1975-76. Michel aborde la trentaine. Il se sépare de sa femme et laisse filtrer dans ses nouvelles chansons l'influence positive de ses maîtres de musique, Elton John et James Taylor entre autres. “Quand j'étais chanteur”, “Même Germaine elle était stoned”, “La fille avec des baskets”…, accompagnent sur son album tout neuf “Tu me fais planer”, déclaration sans ambiguïté au sexe faible dont il est le fan.

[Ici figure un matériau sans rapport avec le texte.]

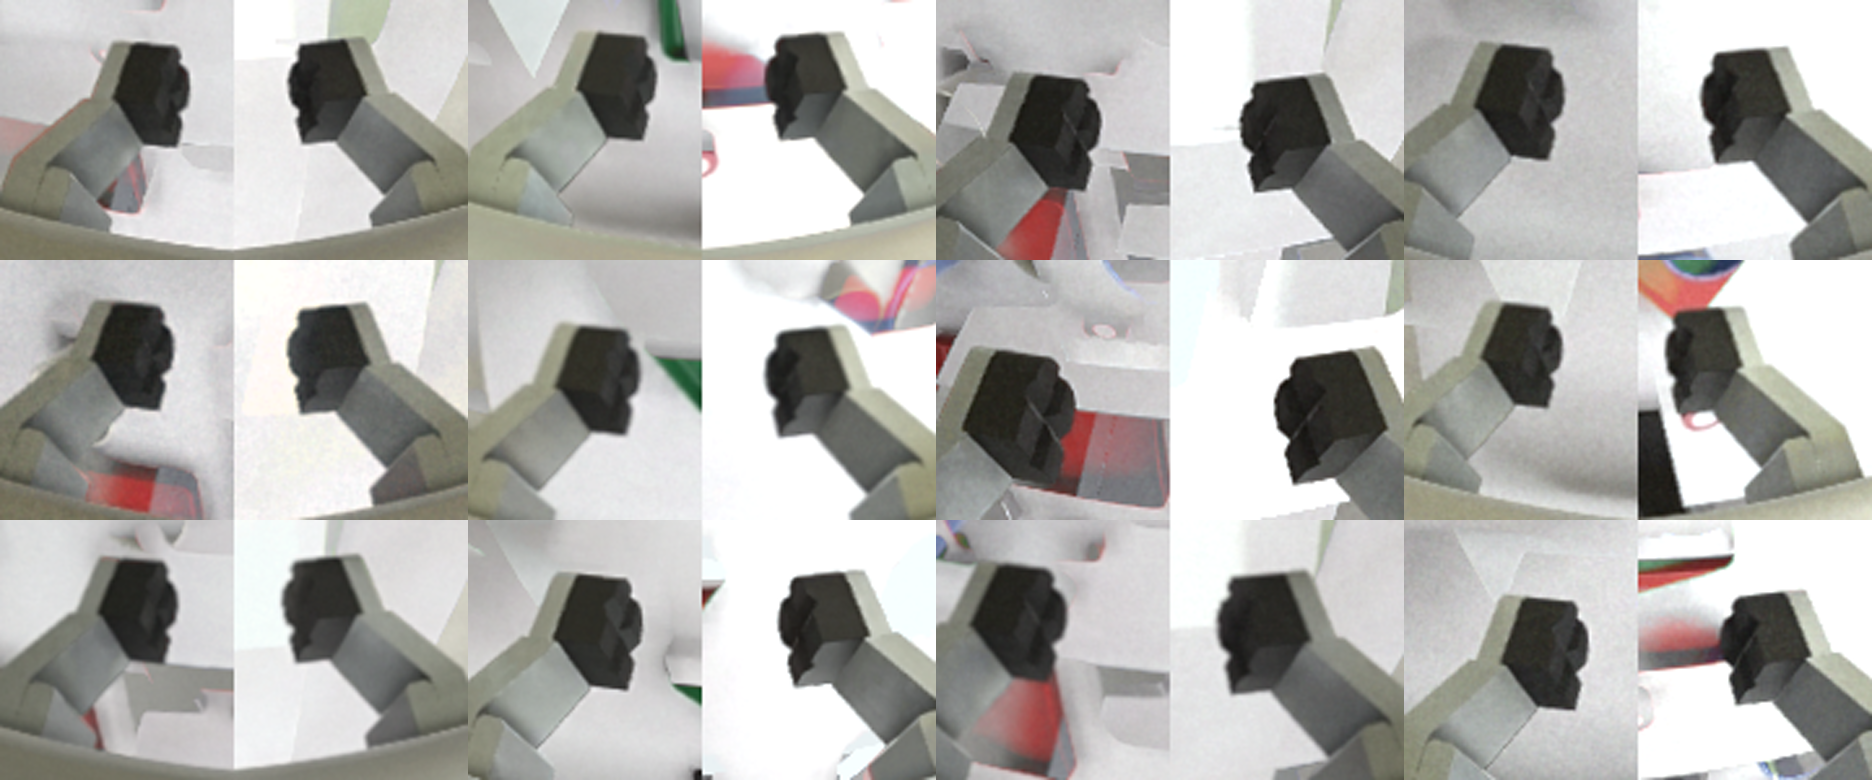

La formule réductrice “Ça ne pleure pas un homme” n'a aucune prise sur lui. Il montra souffrance et émotions sans fards, sans fausse honte. Les femmes sont sensibles à cette honnêteté des larmes, à ses faiblesses avouées. Et, ce n'est pas toi qui diras le contraire Laurette, elles savent que Michel les aime. Il les espère belles et fortes à l'image des compagnes des héros des westerns. Lolitas go home...
Il lui faudra plus de dix années et un superbe coup de soleil prénommé Geneviève pour se laisser aller au bonheur. Leur mariage en juillet 1985 annonce un album au titre explicite : Oubliez tout ce que je vous ai dit. Car il en a dit des mots de mélancolie, d'errances, de fêlures, de désarroi... “Les divorcés”, puisés dans son mariage à l'eau - aidé par le vécu du moment de son coauteur Jean-Michel Rivat... “Quand j'étais chanteur”, accouché de ses réflexions sur la précarité du vedettariat et les séquelles du temps gui passe... “Trente manières de quitter une fille”, emprunté à Paul Simon pour exorciser les craintes du coup de cœur en danger permanent... “Je cherche un endroit”, no comment...
Là, tu n'es pas d'accord “Laurette”. Tu as ton mot à dire sur sa recherche d'un point de chute affectif et moral. Tu n'as pas oublié l'inquiétude qui te taraudait au début des années 80. Désorienté, Michel était parti traquer la vérité et le spirituel du côté de l'Afrique et de l'Inde. Trop “Loin d'ici” à ton goût. Evasion positive pourtant. Il en reviendra sûr que le Bouddhisme n'est pas la panacée à ses maux de foi et chargé d'images chocs de “Bombay” et d'ailleurs. Le voyageur a depuis choisi les Landes pour se ressourcer. Tu respires Laurette.
En 1989, c'est un époux comblé qui entre chez Trema. Il y retrouve Jacques Revaux, Régis Talar et son presque jumeau Michel Sardou. La bande de ses débuts Barclay. Le retour de Roland Vincent ne tardera pas. Tes repères à nouveau en place, tu peux sereinement chantonner “C'était bien, c'était chouette chez Laurette”.